先日、韓国ソウルで訪れたおしゃれなカフェを、渡韓歴30回のライターが紹介します。
O’pato(오파토/オパト)
朝から美味しいブランチを楽しめるカフェがひしめくソウル。そんな中、美味しい塩パンとブランチで有名になったお店が「O’pato(オパト)」です。地下鉄「ノクサピョン駅」から15分ほど北に歩くと「early bird meal at 8:00am」と書かれたオレンジの看板が見えます。
海外テイストのお店が並ぶ梨泰院エリアらしい、ヨーロッパの街中で見つけられそうなヴィンテージ感漂うインテリア。美しい壁紙に囲まれた店内には、9名がけの大きなテーブルがひとつ(相席)と、独立した2名用のテーブルがひとつ。とても小さなお店です。
とくに週末にはウェイティングが発生するほどの盛況ぶりで、混雑時は道を挟んで正面にあるレストランの席を間借りしながら営業しているそうです。私は朝8時オープンと同時に一巡目で入りたかったので、早朝から気合を入れて並び、一番乗りで入店しました。

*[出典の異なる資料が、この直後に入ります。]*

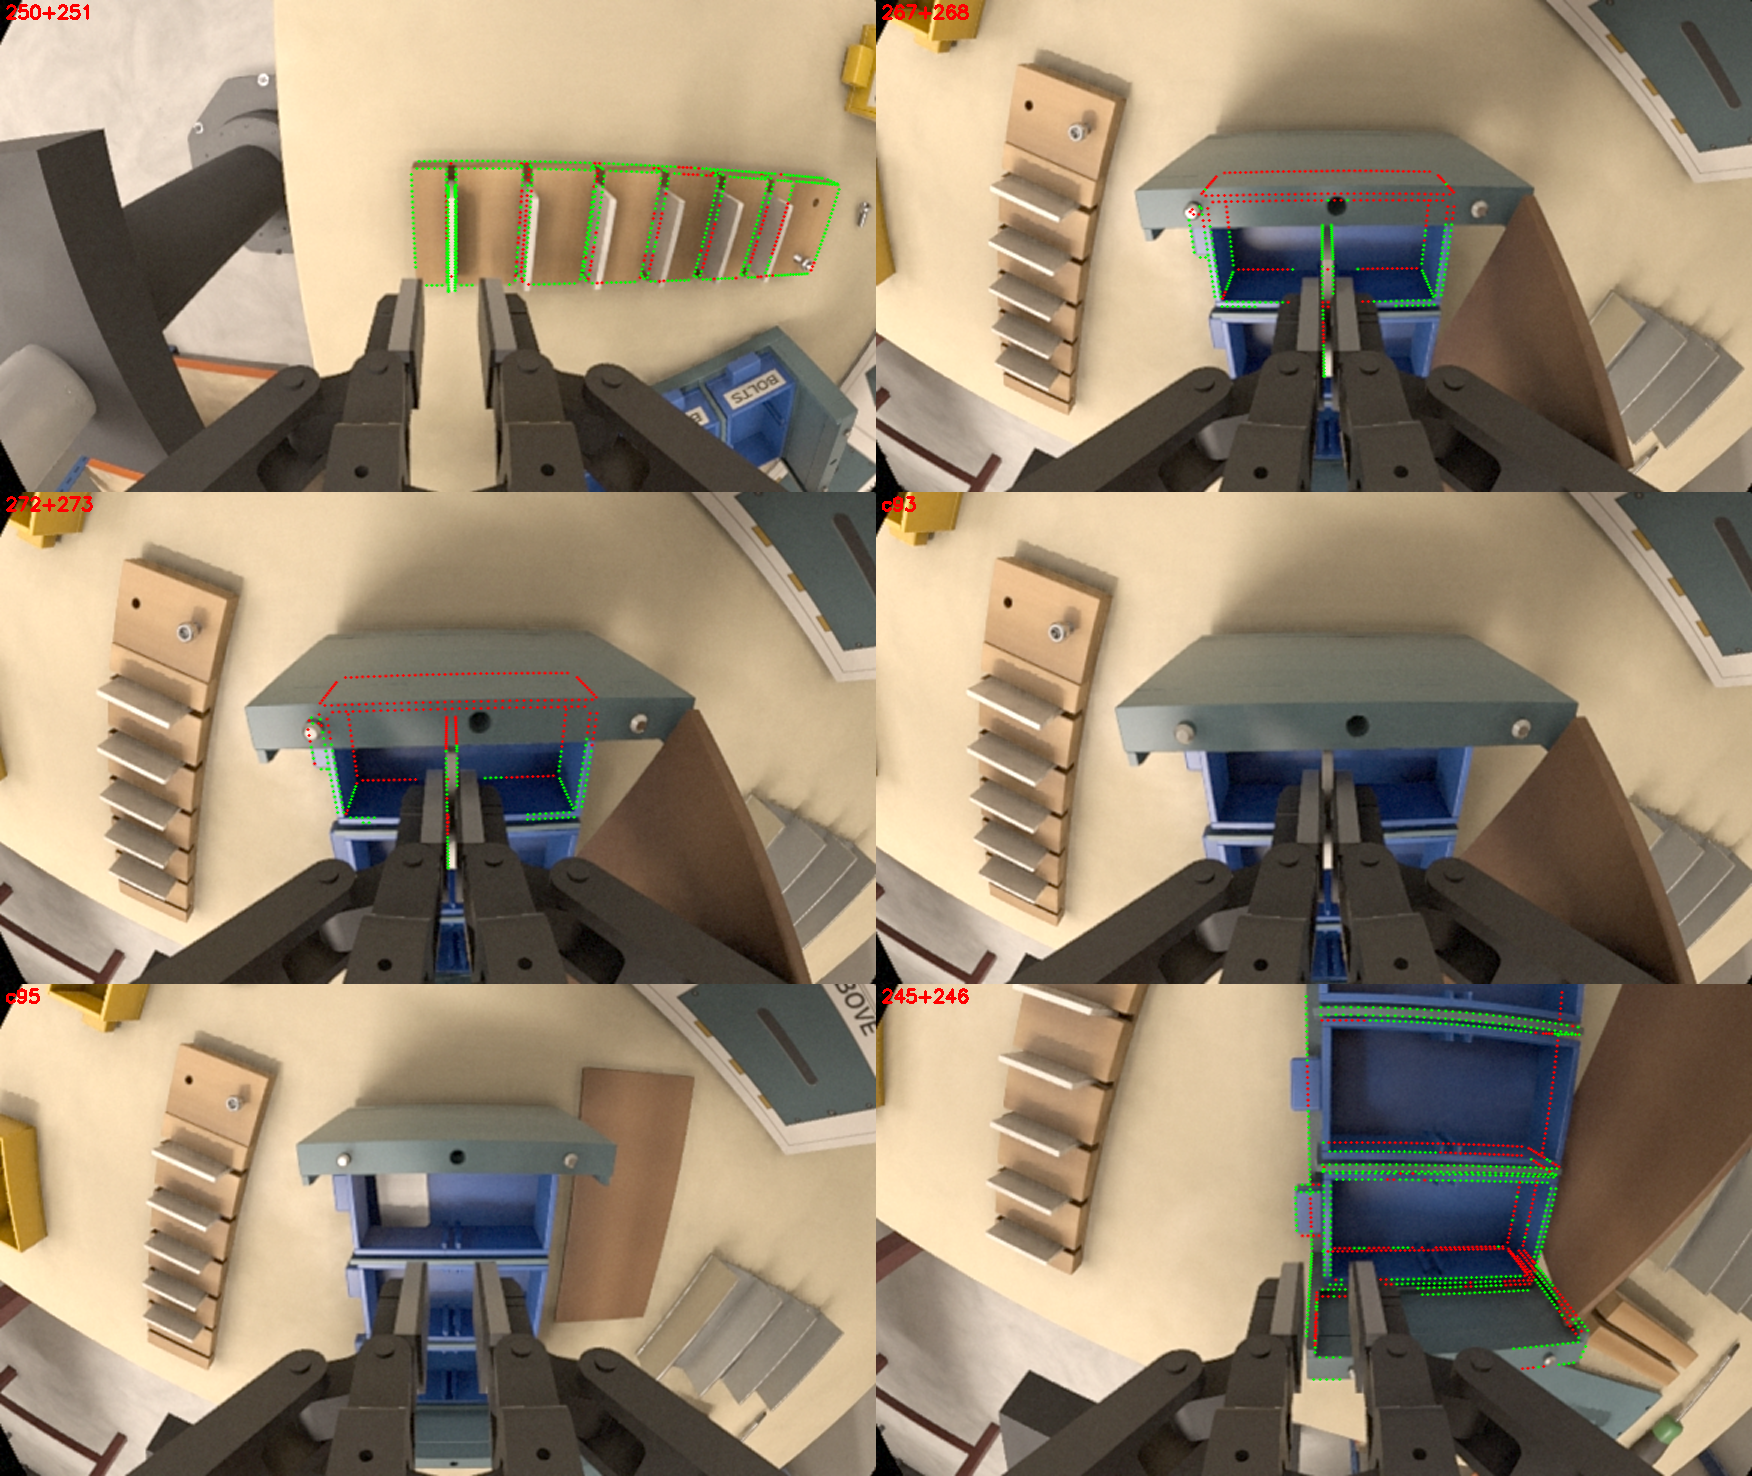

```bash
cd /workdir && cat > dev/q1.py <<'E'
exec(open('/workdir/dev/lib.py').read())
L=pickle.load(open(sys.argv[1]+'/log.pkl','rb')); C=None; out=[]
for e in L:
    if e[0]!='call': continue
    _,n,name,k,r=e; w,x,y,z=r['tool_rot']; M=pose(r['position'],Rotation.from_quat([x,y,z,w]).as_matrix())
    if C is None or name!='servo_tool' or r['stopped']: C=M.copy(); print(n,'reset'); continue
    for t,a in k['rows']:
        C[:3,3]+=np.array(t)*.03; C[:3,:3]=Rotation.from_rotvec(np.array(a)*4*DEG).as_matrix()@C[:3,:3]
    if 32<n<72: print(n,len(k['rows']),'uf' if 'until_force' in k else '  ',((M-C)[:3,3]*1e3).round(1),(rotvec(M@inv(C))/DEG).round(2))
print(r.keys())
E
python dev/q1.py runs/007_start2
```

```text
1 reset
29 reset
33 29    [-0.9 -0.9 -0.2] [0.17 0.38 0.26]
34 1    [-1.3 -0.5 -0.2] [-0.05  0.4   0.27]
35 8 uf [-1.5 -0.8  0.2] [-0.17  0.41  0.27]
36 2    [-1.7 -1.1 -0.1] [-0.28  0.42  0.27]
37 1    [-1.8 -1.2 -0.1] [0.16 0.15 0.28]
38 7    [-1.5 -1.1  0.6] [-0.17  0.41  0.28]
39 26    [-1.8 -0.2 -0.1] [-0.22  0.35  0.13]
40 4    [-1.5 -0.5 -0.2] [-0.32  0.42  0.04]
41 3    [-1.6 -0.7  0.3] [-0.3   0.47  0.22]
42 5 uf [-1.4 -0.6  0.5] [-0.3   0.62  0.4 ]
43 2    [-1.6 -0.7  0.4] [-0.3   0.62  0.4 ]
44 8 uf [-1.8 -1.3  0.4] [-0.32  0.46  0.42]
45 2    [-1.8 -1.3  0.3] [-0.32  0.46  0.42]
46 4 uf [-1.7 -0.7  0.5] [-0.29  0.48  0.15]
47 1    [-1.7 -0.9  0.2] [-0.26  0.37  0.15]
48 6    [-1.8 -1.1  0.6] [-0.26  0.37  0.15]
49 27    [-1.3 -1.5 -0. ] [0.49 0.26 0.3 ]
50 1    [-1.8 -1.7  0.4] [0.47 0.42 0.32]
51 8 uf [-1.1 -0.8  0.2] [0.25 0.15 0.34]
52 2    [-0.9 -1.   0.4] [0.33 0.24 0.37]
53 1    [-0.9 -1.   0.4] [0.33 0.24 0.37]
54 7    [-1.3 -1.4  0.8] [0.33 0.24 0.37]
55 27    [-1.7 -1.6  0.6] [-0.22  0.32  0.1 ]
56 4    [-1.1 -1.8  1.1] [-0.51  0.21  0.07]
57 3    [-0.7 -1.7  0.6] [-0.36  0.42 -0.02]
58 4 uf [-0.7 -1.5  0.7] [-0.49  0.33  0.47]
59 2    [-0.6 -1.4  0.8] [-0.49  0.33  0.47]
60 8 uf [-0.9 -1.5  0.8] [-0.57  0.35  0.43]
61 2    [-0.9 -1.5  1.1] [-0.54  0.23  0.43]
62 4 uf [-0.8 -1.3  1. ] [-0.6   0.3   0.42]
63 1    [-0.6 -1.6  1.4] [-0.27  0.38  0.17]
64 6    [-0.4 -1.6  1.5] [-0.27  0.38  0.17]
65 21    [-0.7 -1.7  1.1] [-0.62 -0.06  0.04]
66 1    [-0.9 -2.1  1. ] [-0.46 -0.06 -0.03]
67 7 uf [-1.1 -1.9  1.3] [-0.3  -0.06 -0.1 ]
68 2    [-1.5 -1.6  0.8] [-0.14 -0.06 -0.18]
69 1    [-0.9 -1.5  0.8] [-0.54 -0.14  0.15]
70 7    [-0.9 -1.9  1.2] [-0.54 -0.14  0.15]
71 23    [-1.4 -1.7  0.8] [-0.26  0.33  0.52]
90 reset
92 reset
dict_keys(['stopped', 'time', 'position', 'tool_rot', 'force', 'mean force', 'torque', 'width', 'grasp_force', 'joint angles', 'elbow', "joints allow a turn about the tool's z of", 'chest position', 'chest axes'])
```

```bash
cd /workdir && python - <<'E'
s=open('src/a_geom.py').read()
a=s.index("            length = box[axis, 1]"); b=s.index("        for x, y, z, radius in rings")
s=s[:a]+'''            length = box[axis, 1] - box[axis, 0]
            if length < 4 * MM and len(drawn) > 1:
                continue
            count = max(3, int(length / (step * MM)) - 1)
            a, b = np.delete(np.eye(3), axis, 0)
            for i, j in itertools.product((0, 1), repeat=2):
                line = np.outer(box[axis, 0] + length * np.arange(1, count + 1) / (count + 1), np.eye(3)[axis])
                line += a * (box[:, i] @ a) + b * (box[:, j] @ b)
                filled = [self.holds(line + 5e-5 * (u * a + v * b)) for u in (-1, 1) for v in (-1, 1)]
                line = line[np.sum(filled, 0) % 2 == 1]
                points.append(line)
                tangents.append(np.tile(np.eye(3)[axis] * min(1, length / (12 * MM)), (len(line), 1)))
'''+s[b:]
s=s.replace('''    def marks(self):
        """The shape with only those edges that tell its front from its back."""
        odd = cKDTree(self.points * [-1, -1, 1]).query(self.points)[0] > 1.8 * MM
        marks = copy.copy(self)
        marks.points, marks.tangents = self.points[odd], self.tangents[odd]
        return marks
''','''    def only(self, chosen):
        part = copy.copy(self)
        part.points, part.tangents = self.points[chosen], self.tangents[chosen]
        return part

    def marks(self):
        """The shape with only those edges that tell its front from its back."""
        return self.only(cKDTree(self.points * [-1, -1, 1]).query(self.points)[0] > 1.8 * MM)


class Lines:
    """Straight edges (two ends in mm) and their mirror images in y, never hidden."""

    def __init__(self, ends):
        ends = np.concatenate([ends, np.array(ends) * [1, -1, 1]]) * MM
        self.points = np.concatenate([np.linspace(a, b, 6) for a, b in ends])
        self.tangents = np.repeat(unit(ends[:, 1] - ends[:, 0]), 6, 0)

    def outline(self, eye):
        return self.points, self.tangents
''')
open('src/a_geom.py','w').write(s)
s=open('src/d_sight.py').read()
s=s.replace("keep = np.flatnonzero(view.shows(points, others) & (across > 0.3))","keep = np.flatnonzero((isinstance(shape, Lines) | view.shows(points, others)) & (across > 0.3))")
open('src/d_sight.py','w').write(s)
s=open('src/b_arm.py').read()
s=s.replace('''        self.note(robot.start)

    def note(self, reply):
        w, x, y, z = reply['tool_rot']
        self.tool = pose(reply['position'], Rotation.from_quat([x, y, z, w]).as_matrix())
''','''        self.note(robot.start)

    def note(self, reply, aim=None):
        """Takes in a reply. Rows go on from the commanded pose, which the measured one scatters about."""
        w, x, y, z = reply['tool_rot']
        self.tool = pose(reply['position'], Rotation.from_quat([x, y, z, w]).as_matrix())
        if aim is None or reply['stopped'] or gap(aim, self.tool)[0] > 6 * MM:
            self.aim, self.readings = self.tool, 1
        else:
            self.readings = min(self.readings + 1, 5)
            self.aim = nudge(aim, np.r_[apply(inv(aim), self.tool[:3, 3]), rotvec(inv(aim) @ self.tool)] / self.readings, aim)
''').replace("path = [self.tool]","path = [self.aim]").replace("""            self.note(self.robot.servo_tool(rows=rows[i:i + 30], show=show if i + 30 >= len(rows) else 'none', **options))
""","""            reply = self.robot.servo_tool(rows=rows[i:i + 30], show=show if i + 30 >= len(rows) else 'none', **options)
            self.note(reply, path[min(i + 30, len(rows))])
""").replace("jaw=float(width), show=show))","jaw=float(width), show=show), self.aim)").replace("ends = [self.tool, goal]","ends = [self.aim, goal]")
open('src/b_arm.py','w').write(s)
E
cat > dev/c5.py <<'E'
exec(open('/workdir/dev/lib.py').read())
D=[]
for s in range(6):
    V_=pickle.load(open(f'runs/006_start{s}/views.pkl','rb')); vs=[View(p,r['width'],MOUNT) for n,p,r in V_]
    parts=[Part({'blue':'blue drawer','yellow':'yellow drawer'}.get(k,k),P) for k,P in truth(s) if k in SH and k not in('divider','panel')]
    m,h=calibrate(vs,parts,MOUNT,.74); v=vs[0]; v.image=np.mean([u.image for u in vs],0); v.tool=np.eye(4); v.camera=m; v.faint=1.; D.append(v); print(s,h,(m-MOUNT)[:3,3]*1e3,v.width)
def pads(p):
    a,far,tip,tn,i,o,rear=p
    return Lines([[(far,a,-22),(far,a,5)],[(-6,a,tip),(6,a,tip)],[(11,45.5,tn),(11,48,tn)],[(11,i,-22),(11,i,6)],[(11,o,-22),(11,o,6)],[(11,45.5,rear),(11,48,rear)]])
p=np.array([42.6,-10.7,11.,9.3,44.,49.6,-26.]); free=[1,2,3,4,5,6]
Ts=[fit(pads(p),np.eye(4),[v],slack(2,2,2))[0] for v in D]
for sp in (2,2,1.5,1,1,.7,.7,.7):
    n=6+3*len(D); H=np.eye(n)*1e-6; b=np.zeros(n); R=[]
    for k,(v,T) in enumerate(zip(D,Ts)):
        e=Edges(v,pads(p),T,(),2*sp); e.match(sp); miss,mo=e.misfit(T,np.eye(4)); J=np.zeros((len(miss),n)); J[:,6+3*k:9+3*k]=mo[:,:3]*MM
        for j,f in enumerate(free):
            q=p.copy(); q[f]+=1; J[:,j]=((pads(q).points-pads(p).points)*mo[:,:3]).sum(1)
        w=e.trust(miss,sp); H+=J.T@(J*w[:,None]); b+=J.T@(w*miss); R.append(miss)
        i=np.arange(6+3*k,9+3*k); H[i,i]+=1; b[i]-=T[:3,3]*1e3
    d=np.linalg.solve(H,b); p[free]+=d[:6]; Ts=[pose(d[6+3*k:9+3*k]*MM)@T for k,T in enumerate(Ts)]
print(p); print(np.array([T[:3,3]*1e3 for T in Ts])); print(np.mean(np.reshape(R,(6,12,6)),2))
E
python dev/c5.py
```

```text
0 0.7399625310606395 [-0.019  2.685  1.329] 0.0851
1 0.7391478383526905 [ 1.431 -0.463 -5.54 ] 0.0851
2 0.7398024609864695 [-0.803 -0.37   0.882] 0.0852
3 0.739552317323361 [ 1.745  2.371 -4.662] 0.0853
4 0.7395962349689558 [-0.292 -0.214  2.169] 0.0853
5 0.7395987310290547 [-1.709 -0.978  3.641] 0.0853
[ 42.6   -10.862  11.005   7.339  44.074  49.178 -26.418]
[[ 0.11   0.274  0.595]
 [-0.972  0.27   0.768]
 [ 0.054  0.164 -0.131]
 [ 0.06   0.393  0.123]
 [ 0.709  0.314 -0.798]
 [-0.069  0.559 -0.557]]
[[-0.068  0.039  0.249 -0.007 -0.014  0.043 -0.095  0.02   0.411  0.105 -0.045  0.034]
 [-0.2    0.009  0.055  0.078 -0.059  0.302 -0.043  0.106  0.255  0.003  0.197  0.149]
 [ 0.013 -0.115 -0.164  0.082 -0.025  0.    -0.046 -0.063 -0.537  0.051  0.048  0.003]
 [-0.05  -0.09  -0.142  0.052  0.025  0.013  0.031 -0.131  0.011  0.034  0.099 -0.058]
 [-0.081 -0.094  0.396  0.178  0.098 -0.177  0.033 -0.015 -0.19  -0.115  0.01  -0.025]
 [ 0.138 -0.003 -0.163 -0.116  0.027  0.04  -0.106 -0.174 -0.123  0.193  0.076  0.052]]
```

ブランチメニューの種類が多くて迷います。話題の塩パン「Sea salt Bread」は単品でもオーダー可能。
塩パンはシンプルなそのままの形で食べてみたかったので、単品でも1つオーダーしてみました。
ふわふわの塩パン。しっかり中までしみ込んだ甘くて芳醇なバターが口の中でじゅわっと広がり、いくつでも食べられそうです。表面にまぶされた塩の主張は控えめで、ソルト感はそこまで強くありません。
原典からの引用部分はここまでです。